Billy waited until he was out of sight, then went over to the spot. A shallow impression had been scratched into the ground at this point, not deep enough to draw attention, but deep enough to crawl through when the bottom of the fence was propped up. He pulled the concrete into place as the other had done, looked around — no one in sight was paying any attention to him — and then slipped under. There was nothing to it. He kicked the concrete away so that the fence fell, then ran quickly to the shelter of the nearest building.

There was something frightening about these acres of empty silence; he had never been this alone before, without others somewhere close by. He walked slowly now, pressed against the sun-warmed bricks of the building, pausing and peering out cautiously when he came to the corner. Ahead was a wide, wreckage-strewn avenue of emptiness. Just as he started across there was a movement far down the street and he fell back to the wall as a gray-uniformed guard passed slowly across. When he was gone, Billy hurried in the opposite direction, taking shelter in the shadows of the rusted steel beams of a floating dry dock.

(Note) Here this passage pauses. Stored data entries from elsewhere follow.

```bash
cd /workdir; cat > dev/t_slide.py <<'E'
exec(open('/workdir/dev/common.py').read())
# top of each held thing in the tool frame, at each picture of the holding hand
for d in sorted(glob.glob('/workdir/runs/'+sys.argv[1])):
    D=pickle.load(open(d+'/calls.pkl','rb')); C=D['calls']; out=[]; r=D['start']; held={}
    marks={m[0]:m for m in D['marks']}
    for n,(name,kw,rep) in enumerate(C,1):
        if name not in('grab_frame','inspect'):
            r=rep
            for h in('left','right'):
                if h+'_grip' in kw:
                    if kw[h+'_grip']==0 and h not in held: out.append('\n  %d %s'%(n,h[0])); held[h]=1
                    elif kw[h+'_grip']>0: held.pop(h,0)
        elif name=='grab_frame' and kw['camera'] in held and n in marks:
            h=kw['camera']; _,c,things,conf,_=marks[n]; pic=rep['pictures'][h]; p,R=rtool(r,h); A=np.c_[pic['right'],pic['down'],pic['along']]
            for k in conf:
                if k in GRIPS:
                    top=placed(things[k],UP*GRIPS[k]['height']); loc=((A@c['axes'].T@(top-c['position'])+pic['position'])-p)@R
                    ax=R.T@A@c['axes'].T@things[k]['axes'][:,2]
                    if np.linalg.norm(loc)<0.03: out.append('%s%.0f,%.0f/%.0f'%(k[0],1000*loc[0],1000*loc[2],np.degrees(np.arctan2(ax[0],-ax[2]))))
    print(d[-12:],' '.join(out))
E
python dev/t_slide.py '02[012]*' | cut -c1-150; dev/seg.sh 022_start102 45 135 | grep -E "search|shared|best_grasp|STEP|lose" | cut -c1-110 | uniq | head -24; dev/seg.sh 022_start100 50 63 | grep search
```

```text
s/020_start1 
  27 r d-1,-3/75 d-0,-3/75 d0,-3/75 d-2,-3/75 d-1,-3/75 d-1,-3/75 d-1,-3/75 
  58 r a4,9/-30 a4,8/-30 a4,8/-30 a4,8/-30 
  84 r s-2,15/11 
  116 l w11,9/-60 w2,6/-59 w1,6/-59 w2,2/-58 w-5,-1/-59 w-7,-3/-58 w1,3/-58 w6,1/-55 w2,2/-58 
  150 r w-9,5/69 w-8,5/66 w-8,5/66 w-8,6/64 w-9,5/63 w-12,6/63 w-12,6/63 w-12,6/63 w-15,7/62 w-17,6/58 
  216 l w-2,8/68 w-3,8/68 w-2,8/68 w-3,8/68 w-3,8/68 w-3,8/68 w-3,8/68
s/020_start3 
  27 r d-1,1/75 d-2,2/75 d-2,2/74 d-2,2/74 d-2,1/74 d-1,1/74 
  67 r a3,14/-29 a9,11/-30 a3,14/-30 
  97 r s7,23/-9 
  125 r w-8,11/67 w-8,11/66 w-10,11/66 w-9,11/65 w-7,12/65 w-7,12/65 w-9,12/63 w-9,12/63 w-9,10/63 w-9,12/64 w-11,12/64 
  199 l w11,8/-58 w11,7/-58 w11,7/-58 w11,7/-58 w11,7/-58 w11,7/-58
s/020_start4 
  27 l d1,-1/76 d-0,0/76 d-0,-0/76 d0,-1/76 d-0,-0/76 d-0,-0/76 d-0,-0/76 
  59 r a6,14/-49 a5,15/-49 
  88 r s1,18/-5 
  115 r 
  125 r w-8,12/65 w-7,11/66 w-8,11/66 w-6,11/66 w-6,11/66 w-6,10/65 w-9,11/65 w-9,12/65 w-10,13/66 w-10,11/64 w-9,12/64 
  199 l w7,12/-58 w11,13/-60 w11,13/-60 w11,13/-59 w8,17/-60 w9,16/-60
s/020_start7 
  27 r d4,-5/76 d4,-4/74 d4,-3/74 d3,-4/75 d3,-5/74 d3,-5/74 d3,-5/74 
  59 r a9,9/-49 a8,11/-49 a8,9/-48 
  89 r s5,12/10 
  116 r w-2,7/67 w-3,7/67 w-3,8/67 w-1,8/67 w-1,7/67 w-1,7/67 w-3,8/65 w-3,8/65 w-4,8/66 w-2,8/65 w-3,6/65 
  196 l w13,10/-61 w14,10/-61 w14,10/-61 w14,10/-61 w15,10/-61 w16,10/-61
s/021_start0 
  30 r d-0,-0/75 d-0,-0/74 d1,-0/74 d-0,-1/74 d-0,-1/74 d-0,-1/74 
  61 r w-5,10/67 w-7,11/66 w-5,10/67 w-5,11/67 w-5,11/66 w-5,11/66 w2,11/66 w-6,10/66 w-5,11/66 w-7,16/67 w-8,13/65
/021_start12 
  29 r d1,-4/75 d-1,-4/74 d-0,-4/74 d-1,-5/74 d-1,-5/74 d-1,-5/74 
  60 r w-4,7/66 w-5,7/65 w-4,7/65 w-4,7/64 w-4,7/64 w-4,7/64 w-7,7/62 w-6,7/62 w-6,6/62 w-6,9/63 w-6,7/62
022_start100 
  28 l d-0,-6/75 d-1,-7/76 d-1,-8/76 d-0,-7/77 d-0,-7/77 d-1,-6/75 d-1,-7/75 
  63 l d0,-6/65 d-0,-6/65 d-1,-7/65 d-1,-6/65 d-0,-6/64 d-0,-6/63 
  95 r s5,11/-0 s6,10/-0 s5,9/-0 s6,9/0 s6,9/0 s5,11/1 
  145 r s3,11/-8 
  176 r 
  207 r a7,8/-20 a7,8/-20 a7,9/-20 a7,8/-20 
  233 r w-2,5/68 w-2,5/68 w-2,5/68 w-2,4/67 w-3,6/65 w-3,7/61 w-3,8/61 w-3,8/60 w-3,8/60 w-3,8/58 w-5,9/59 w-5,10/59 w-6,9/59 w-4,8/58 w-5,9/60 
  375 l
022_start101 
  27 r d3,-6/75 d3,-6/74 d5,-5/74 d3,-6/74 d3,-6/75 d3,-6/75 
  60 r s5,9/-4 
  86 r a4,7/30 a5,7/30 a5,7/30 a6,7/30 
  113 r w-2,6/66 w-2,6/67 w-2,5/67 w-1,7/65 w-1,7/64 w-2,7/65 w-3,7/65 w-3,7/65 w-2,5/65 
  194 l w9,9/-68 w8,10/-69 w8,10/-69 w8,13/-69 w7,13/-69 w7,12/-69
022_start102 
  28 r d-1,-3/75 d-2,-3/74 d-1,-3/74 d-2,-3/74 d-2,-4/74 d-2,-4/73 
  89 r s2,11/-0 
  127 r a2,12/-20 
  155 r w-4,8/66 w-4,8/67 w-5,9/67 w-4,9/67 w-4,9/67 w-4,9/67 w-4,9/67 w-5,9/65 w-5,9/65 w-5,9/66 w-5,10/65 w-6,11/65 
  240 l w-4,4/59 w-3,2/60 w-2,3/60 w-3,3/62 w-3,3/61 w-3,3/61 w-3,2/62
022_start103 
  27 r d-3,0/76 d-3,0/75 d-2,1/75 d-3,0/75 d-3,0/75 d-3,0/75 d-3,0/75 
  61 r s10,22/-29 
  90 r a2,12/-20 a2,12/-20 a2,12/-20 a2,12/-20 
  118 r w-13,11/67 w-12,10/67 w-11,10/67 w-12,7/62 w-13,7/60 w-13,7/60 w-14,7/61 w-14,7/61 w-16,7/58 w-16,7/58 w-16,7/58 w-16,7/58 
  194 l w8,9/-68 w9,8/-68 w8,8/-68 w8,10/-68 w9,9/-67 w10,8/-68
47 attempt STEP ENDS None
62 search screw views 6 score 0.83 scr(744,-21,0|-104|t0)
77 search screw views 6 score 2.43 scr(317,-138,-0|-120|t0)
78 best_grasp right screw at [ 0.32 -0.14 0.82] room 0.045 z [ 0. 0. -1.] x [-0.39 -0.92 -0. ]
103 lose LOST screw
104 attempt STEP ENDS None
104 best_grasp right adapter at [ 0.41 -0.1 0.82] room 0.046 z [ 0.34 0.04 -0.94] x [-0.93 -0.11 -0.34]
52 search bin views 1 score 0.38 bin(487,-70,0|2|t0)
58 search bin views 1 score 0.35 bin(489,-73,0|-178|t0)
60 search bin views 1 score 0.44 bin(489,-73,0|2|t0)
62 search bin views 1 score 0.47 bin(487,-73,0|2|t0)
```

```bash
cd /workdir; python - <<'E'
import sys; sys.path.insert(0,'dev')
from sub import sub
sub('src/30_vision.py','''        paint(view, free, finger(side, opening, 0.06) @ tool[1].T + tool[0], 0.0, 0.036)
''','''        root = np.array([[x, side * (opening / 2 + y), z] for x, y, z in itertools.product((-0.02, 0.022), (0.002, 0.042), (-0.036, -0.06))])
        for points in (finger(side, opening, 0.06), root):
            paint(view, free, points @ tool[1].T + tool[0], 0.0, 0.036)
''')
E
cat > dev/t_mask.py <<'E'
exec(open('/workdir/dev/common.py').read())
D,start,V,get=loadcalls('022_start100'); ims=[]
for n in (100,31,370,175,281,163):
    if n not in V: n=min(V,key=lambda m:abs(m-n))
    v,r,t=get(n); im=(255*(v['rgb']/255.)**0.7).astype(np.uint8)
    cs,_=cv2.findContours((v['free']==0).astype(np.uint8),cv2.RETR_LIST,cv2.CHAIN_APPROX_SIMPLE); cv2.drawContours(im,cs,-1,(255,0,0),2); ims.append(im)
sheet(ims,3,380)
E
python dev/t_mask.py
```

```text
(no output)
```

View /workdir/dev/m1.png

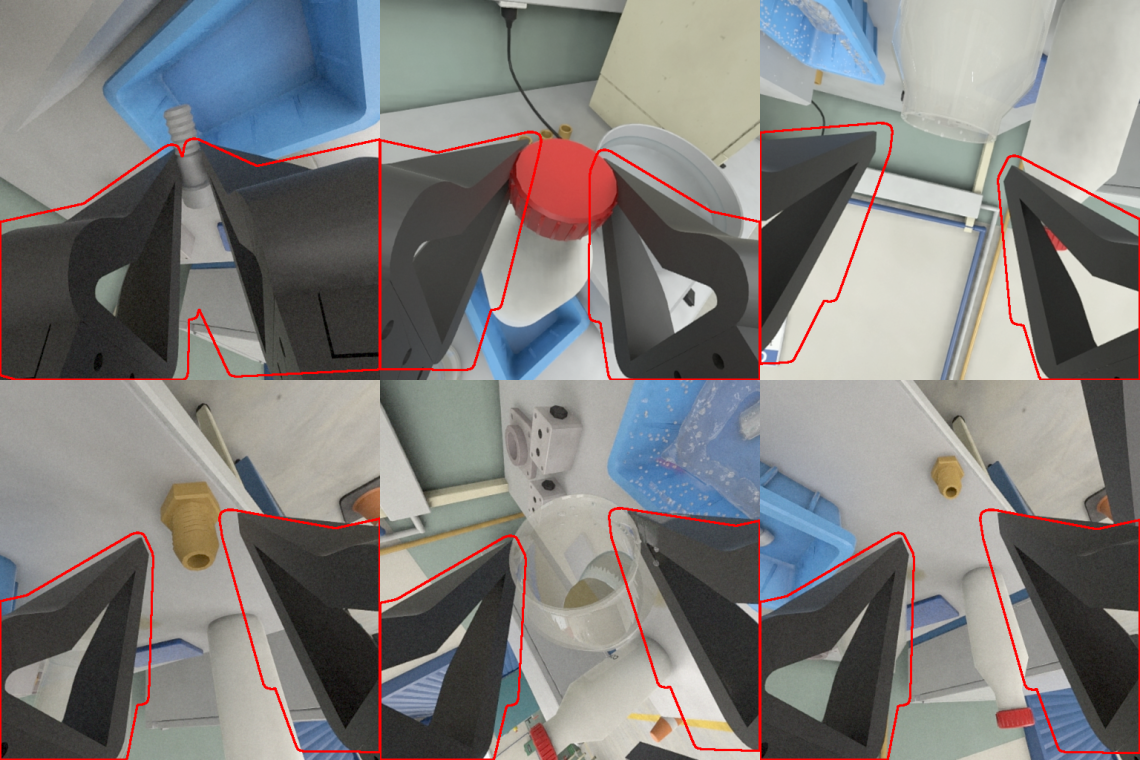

From wreckage to ruin he went on, looking for some shelter he could crawl into, to hide and sleep. There were other guards about but they were easy to spot; they stayed on the wider avenues and never came near the buildings. If he could find a way inside one of the locked structures he would be safe enough from discovery. One of them looked promising, a long, low building with a collapsed roof and glassless windows. It was sided with slabs of asbestos sheeting and many of the panels were cracked and one of them had been almost completely torn away. He came close and looked in and could see only darkness. The fallen roof was only a few feet above the floor, making a dark and silent cavern. This was just what he needed. He yawned and crawled through the opening. The big chunk of iron caught him in the side and he screamed in agony.

The darkness filled with red tongues of pain as he scrambled backward out of the opening, hurling himself to one side. Something heavy rushed through the air next to his head and crashed into the wall, cracking and splintering it. Billy stumbled to his feet, away from the entrance, but no one tried to follow him. There was only silence within the dark opening as he hobbled away as fast as he could, favoring his side, glancing back fearfully at the building. When he turned a corner and it was out of sight he stopped and pulled up his shirt, looking at the scratched rawness just below his ribs that was already starting to turn black-and-blue. It didn’t seem to be more than a bad bruise, but how it hurt.